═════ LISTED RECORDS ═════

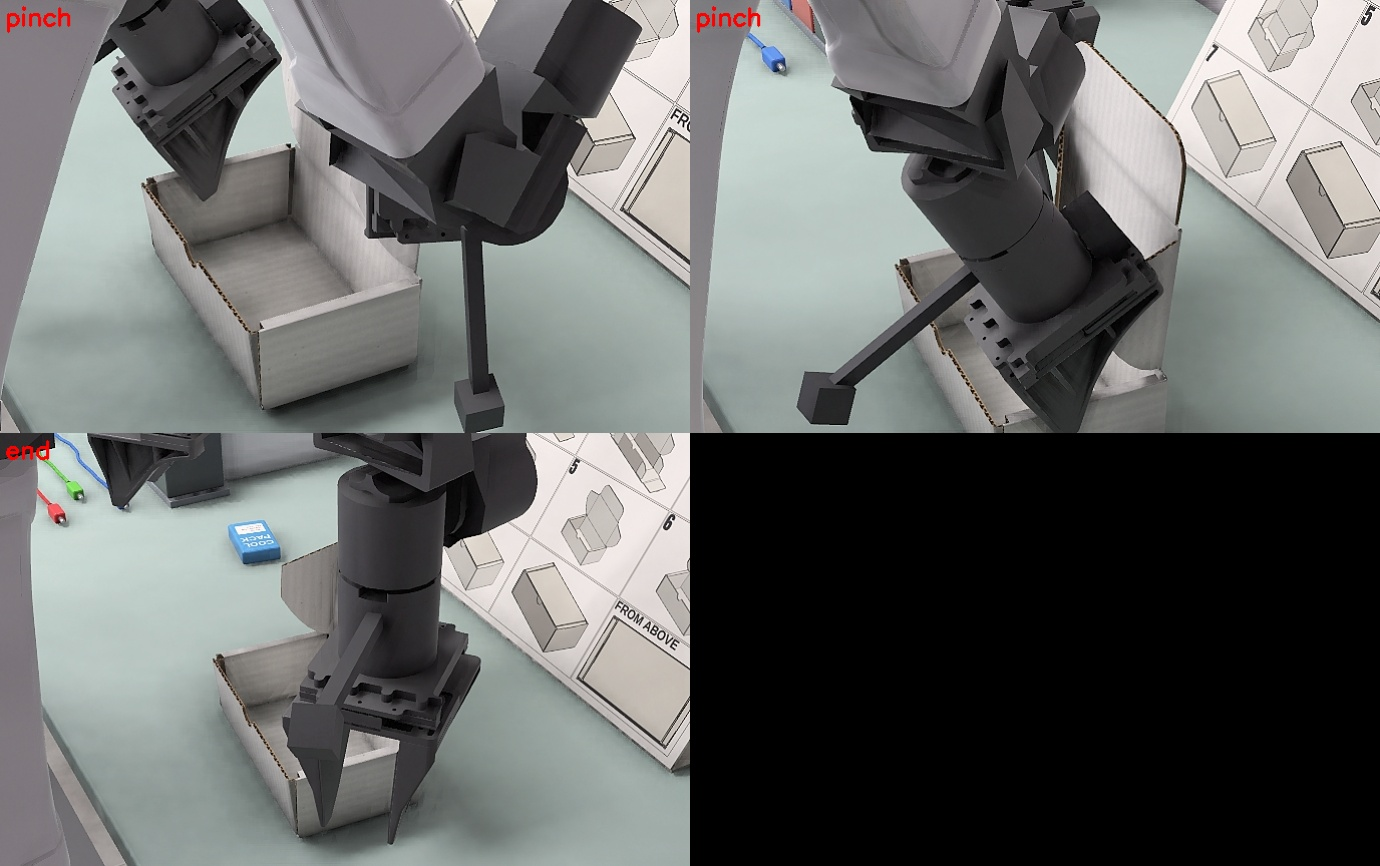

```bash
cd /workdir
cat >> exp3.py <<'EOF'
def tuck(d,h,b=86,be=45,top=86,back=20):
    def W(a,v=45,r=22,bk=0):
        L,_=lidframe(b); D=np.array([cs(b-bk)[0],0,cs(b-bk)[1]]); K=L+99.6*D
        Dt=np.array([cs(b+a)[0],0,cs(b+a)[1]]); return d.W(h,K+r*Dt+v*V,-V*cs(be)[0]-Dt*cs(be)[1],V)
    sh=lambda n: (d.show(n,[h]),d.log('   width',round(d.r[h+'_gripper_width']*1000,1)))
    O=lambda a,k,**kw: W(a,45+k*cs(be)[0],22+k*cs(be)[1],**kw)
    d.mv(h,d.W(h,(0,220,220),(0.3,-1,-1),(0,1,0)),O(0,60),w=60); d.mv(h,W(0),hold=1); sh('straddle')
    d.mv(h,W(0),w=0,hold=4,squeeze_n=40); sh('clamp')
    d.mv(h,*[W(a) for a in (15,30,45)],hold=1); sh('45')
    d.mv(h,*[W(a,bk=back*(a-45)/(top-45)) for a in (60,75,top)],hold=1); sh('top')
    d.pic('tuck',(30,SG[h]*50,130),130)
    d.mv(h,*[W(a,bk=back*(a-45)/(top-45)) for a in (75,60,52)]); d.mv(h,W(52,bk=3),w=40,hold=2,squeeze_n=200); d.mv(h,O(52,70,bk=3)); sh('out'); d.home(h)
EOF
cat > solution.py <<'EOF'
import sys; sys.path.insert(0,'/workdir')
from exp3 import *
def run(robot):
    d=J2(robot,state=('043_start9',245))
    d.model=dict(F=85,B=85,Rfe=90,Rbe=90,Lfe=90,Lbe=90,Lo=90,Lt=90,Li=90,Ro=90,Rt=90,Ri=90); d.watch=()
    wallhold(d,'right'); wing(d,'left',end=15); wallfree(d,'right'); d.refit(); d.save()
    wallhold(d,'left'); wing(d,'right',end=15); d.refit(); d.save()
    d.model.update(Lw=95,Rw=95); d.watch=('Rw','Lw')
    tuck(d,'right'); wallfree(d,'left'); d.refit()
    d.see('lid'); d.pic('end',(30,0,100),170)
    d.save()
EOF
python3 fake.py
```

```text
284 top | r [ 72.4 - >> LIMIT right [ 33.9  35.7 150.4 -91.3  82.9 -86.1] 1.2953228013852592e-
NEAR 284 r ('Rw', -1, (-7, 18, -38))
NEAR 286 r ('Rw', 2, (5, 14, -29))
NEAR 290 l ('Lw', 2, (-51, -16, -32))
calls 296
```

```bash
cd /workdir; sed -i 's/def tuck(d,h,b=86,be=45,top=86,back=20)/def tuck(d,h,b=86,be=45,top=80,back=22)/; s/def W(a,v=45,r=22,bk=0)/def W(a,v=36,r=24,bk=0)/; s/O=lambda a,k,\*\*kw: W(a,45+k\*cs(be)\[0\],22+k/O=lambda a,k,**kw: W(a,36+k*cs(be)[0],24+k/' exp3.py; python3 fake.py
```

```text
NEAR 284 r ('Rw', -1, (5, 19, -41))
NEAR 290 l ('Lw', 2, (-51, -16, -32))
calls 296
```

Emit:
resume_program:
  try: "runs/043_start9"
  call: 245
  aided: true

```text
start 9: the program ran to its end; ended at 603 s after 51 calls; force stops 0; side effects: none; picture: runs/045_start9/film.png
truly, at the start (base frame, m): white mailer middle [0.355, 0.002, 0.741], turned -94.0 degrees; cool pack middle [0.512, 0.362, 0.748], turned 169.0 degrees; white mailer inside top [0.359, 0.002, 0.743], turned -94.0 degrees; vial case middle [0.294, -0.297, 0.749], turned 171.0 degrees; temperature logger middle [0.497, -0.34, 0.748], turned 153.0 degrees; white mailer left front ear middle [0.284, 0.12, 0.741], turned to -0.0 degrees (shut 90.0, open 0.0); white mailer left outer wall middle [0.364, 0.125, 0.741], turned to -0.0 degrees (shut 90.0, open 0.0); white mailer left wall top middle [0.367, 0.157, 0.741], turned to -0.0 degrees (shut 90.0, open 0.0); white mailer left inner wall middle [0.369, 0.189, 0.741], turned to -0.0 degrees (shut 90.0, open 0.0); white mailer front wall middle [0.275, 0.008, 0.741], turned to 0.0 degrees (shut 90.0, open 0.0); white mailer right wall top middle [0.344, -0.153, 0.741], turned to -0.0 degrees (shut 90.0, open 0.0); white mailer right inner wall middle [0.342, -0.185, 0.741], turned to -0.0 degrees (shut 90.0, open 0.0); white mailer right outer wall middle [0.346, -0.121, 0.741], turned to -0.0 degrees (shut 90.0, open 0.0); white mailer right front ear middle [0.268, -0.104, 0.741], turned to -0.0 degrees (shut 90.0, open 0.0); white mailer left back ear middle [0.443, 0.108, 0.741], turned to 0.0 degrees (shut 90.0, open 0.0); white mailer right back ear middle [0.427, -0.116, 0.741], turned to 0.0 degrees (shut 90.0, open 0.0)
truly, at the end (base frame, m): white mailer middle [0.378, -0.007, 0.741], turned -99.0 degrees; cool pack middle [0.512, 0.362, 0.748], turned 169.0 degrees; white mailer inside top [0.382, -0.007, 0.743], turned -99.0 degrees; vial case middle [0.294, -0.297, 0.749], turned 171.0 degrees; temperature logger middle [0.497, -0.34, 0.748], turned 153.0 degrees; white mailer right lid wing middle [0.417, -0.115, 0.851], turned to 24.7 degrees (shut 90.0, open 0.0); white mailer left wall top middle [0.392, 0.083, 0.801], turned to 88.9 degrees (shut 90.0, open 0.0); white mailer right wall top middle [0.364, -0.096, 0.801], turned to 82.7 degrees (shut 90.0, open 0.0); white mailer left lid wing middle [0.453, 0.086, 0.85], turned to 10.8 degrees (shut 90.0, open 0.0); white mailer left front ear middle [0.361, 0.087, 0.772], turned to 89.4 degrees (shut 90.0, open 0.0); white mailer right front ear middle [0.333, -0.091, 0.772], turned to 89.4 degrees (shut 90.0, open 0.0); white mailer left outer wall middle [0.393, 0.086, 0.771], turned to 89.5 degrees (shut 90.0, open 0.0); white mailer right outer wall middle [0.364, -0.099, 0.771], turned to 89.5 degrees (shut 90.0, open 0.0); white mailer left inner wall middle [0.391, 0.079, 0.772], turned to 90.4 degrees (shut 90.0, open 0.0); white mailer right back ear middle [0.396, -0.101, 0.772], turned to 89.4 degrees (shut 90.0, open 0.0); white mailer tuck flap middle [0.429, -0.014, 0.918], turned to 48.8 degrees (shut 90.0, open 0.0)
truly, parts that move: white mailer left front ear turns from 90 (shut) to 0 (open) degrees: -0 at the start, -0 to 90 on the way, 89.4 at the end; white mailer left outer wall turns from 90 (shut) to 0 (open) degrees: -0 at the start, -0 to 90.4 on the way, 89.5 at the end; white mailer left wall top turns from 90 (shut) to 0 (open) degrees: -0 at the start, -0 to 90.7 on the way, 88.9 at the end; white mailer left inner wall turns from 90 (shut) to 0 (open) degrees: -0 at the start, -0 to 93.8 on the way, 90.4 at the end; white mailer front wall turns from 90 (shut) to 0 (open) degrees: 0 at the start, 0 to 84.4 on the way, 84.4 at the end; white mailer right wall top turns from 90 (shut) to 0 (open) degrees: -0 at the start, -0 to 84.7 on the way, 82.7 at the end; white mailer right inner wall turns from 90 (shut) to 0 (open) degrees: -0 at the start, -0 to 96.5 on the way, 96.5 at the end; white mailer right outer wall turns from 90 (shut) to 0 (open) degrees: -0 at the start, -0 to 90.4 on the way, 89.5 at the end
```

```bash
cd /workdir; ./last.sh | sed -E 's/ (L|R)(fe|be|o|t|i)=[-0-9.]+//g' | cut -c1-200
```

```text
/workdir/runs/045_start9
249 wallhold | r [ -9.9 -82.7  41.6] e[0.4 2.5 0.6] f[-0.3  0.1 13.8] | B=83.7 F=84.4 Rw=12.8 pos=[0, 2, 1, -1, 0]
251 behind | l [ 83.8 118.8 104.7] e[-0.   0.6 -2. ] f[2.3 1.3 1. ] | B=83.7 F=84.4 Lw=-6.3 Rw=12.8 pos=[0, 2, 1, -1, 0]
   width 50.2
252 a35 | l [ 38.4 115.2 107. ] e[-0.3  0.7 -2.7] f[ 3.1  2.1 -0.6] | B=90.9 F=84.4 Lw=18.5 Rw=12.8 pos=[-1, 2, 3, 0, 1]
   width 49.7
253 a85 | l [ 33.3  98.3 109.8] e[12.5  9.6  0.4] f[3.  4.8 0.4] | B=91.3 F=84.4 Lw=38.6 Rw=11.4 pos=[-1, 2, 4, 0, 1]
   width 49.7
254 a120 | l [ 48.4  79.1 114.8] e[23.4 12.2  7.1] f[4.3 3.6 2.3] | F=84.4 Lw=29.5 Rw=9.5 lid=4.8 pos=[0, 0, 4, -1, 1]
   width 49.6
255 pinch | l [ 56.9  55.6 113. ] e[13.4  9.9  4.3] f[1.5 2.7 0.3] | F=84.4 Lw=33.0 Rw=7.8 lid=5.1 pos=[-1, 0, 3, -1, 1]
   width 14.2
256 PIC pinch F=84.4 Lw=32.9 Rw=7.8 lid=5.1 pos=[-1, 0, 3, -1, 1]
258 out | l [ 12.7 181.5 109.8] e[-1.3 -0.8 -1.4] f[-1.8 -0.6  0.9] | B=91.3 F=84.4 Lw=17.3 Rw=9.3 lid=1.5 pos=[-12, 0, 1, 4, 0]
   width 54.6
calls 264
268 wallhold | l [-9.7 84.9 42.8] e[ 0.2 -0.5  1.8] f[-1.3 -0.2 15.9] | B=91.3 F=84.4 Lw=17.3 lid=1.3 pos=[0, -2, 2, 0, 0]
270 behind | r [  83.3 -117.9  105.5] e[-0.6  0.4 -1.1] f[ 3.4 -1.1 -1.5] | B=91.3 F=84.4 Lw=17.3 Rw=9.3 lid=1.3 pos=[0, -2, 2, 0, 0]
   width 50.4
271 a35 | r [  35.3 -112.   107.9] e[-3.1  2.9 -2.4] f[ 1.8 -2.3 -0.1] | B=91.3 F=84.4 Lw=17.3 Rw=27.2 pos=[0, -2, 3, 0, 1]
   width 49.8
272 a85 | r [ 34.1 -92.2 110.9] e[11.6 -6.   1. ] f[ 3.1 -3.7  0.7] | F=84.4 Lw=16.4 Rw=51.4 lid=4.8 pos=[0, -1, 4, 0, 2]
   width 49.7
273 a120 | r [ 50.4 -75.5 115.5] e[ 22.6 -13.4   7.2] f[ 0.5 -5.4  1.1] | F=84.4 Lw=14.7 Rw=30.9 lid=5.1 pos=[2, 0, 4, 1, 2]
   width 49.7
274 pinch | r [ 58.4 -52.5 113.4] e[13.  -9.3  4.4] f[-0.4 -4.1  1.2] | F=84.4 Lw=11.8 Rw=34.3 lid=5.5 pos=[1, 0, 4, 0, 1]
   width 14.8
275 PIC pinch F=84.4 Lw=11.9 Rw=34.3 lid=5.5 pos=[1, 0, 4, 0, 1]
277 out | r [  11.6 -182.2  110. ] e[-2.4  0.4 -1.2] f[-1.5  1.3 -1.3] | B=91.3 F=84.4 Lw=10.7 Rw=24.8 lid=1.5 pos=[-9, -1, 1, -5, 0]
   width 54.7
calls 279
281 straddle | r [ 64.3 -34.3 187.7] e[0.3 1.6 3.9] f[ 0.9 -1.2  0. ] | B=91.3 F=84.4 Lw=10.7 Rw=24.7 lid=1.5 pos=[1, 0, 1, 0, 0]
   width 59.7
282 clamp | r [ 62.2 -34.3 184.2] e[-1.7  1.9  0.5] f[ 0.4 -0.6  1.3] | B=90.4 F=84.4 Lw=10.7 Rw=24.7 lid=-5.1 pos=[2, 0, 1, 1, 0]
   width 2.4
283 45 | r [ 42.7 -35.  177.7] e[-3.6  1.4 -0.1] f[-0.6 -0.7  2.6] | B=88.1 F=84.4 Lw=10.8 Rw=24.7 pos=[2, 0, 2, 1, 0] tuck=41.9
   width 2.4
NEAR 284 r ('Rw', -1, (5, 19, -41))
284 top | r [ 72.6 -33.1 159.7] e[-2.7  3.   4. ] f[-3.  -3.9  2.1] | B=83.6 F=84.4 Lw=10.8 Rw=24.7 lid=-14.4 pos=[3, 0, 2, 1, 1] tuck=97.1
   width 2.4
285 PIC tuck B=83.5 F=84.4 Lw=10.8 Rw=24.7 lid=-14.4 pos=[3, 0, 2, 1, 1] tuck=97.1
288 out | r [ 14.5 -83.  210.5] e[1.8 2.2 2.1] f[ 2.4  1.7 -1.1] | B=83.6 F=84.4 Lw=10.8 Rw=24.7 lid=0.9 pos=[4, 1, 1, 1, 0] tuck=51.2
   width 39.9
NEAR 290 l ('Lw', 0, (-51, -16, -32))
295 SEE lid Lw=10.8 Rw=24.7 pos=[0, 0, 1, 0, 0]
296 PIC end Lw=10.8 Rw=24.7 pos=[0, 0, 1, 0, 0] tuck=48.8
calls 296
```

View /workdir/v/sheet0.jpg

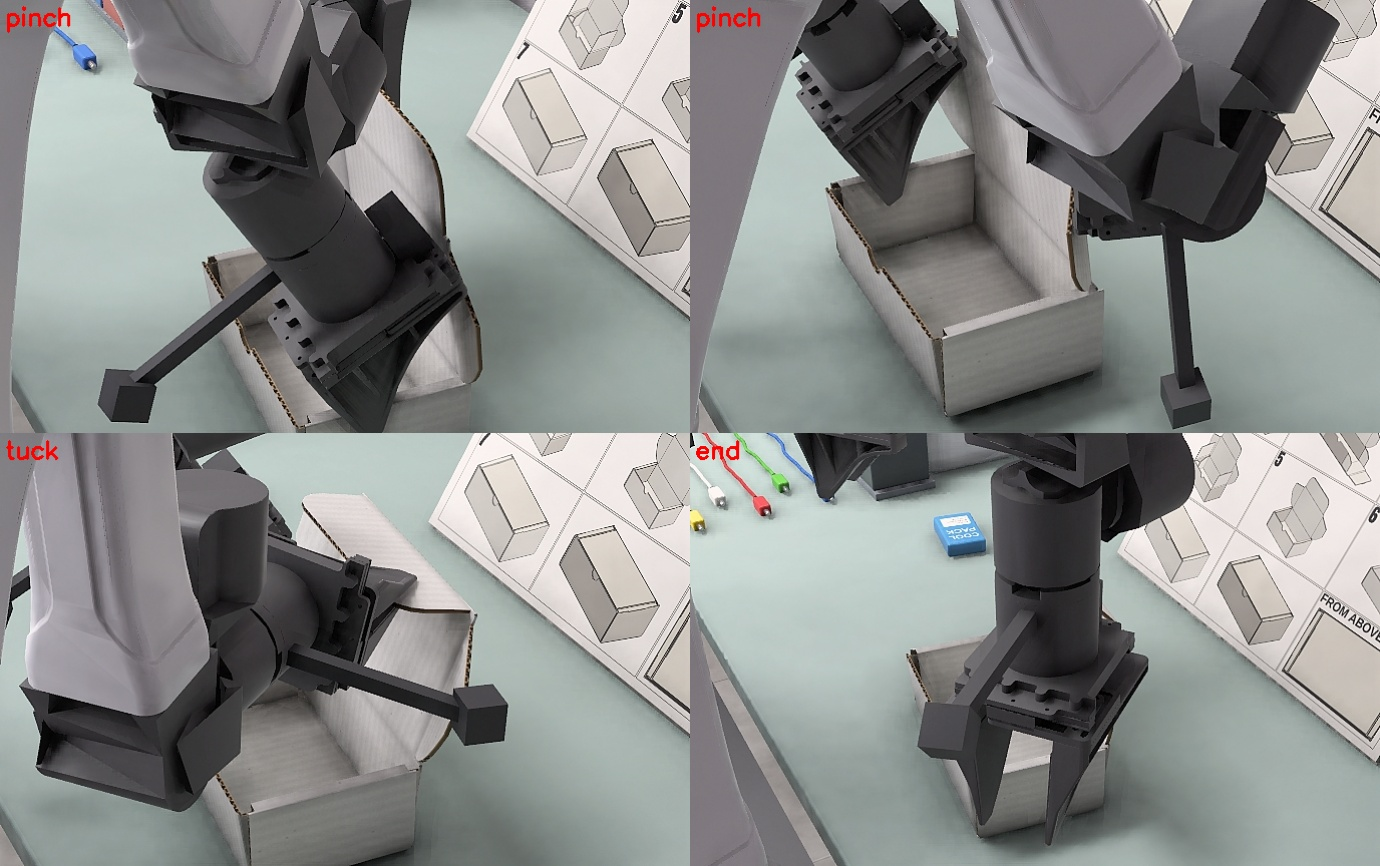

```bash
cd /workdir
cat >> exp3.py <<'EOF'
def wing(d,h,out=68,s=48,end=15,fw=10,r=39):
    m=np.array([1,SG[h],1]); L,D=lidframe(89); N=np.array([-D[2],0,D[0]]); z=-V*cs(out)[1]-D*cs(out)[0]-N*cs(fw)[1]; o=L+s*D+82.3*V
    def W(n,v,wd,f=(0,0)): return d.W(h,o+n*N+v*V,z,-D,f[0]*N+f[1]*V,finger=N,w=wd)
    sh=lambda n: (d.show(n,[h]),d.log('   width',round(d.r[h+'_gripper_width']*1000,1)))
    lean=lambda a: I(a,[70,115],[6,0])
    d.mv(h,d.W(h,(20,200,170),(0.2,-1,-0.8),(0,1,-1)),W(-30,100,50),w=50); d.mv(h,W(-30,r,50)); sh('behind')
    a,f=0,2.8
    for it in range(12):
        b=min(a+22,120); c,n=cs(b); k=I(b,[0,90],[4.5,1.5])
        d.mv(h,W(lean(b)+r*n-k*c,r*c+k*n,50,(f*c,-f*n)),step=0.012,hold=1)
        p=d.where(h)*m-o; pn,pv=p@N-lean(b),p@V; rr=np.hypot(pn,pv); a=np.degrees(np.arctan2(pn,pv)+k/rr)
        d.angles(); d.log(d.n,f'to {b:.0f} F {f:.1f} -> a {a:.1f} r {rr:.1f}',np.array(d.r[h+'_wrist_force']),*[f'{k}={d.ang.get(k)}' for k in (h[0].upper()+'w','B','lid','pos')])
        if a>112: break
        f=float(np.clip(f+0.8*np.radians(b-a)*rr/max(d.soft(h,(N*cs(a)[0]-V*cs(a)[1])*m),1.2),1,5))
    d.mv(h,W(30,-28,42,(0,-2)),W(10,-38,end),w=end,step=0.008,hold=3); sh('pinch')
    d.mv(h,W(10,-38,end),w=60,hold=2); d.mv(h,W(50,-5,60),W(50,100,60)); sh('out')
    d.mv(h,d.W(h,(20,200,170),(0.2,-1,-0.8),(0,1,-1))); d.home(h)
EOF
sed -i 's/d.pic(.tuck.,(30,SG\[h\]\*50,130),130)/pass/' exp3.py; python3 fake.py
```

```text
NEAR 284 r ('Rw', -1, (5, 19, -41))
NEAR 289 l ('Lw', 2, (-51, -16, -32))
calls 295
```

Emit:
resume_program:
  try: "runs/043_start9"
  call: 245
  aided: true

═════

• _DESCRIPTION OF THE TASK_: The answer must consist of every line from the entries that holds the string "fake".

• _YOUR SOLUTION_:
python3 fake.py
cd /workdir; sed -i 's/def tuck(d,h,b=86,be=45,top=86,back=20)/def tuck(d,h,b=86,be=45,top=80,back=22)/; s/def W(a,v=45,r=22,bk=0)/def W(a,v=36,r=24,bk=0)/; s/O=lambda a,k,\*\*kw: W(a,45+k\*cs(be)\[0\],22+k/O=lambda a,k,**kw: W(a,36+k*cs(be)[0],24+k/' exp3.py; python3 fake.py
sed -i 's/d.pic(.tuck.,(30,SG\[h\]\*50,130),130)/pass/' exp3.py; python3 fake.py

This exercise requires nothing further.